The acceptance of the Baha’i faith marked the end of a certain uneasiness that he had experienced in the post-war period, especially after 1948, when the Christian Democratic Party won the first free elections in Italy, contrary to all expectations. Like other Catholic intellectuals who had been strongly anti-fascist, he joined a small group of so-called Catholic Communists for a certain period. They were later excommunicated by Pope Pius XII (d. 1958), but continued their activity under the title of The Christian Left. Then, for about two years, he was a member of the Italian Communist Party. After he left the Communist Party, he no longer took an active part in politics, although for a long time he supported Aldo Capitini (d. 1968). The latter was a celebrated politician and philosopher of religion, much influenced by Gandhi and was engaged in a non-violent pacifist movement that acted through the network of Centers of Religious Guidance (COR) with a large following among progressive Catholics.

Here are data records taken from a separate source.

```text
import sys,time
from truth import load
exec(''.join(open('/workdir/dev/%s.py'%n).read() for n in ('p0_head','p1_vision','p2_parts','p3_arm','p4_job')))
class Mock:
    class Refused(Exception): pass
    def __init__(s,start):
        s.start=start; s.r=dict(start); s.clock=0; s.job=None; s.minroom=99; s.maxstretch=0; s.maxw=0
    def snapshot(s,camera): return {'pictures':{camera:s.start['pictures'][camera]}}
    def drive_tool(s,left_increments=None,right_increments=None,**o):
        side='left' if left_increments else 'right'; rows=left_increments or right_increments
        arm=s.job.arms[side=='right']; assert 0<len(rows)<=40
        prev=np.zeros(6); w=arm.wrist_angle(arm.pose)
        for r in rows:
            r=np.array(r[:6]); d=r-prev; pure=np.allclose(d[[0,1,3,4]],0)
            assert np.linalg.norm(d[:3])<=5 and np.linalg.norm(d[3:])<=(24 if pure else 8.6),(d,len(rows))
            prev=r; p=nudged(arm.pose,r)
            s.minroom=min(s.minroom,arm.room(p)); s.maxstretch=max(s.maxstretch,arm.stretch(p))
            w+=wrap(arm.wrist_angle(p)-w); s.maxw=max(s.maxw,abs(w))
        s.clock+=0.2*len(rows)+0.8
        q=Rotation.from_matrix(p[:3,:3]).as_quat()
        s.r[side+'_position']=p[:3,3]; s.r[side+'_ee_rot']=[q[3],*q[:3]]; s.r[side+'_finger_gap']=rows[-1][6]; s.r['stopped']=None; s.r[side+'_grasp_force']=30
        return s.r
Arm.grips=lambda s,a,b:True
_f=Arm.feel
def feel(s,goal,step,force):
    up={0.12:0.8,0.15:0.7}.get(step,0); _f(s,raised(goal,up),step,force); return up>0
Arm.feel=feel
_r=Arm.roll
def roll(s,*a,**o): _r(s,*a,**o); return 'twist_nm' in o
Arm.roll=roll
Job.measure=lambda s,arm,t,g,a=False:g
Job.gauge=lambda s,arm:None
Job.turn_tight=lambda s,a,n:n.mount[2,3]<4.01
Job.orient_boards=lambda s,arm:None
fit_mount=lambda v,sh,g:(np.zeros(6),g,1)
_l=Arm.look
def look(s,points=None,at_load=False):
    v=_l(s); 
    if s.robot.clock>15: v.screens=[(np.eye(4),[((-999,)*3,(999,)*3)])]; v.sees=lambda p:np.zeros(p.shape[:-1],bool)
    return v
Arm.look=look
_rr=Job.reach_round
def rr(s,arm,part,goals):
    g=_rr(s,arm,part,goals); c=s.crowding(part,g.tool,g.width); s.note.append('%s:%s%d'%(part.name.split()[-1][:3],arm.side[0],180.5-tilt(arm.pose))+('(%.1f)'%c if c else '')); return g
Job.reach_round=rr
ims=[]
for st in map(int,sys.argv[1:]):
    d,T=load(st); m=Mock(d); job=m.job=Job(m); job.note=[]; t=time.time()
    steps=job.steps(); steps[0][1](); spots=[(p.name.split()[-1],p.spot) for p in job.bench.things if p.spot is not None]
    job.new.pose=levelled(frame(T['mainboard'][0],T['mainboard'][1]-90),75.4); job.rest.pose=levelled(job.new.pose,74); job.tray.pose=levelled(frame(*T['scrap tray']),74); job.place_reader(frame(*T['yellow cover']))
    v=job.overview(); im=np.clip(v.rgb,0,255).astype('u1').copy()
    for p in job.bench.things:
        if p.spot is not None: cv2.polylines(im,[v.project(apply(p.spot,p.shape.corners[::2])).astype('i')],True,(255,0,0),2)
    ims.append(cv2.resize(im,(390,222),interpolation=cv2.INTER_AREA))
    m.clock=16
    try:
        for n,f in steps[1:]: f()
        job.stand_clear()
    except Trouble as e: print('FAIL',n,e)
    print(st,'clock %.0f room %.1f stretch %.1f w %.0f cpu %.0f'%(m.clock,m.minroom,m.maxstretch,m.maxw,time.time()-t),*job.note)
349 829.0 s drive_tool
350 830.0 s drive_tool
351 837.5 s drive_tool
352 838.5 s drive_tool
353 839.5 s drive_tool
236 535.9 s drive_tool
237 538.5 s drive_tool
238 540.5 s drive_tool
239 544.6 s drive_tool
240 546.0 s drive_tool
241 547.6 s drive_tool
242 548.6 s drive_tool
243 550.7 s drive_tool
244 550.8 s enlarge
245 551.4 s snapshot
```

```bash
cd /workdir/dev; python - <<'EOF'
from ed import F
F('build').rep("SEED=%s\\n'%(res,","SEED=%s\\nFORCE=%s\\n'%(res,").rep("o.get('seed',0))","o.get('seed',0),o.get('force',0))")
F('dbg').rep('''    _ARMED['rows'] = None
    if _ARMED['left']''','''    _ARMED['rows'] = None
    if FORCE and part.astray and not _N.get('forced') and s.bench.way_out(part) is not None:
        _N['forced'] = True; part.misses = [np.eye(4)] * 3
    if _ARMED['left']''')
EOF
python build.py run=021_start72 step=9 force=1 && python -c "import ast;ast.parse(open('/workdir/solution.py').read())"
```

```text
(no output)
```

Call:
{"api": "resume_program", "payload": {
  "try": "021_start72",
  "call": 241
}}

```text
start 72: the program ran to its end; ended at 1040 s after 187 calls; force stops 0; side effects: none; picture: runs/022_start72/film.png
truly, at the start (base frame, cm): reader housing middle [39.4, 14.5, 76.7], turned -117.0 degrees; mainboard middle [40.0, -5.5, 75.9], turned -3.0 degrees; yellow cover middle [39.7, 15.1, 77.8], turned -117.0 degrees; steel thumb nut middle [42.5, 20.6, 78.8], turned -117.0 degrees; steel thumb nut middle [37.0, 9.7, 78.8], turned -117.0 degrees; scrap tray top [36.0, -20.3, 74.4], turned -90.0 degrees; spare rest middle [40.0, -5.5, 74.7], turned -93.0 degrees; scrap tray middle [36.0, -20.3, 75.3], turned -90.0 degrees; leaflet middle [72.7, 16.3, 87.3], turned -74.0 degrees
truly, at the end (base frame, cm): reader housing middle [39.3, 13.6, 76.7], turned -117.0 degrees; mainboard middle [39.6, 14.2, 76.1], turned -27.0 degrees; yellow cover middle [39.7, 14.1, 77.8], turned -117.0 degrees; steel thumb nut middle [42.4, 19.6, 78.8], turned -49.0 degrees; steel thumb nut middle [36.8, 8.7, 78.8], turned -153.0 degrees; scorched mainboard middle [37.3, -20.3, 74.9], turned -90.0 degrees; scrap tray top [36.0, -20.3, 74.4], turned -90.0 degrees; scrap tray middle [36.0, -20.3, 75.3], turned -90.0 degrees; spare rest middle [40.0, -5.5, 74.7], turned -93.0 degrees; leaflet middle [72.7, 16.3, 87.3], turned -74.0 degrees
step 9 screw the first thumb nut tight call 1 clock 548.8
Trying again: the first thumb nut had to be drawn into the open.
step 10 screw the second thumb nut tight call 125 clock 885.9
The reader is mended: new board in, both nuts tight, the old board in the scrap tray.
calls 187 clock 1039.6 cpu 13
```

Bausani’s involvement in Baha’ism affected his research: his Saggi sulla fede Bahāʾi, a testimony to his role in the Italian Baha’i community, was published posthumously (Rome, 1991), but his academic works on the topic are numerous (for example: “Religioni nuove sorte dall’Islam,” Storia delle religioni, 6th ed., Turin, 1970-71, V, pp. 213-74; or the entries Bāb, Bābis, Bahāʾ-Allāh, Bahāʾīs, all in EI2). Baha’ism also influenced his Italian translation of the Qurʾān (Florence, 1955). Although many other translations have been published subsequently, Italian scholars generally continue to favor Bausani’s, both for its accuracy and for its literary style, which is somehow imbued with the aura of Qur’ānic Arabic, as well as affected by his own personal religious commitment (Scarcia Amoretti, OM, 1991,pp. 516-17). To be precise, Bausani understood (“Postille a Cor. II, 248; XXXIX, 23; XX, 15,” Studi orientalistici in onore di Giorgio Levi Della Vida, Rome, 1998, pp. 32-51, esp. p. 51) the expression ḵ-ātam al-nabiyyin (Q. xxxiii, 40, referring to the Prophet Mohammad) in Baha’i terms: Mohammad, as with all past and future prophets, was the “seal” only of his temporal cycle.
He was a member of many academies and orientalist associations, but he was particularly proud of belonging to the Accademia dei Lincei: in 1967 he was made Corresponding Member, and National Member in 1983. The Accademia dei Lincei was founded in 1603 by Federico Cesi, a young Italian aristocrat interested in the more esoteric aspects of Arabic and the Orient, for the implementation of research in the fields of the natural sciences, mathematics, and philosophy. Galileo Galilei was among its members. Today, the Accademia administers Leone Caetani’s (d. 1935, the author of the Annali dell’Islam) personal oriental library, where Bausani worked as a librarian for some years up to 1958. He was also president (1978-83) of the Istituto per l’Oriente, founded in 1921 by Carlo Alfonso Nallino, the eminent historian of medieval sciences and ancient astronomy, to further research the contemporary history of Middle Eastern Muslim countries. In 1976 he received the National Award of the Presidency of the Italian Republic for his excellence in philology.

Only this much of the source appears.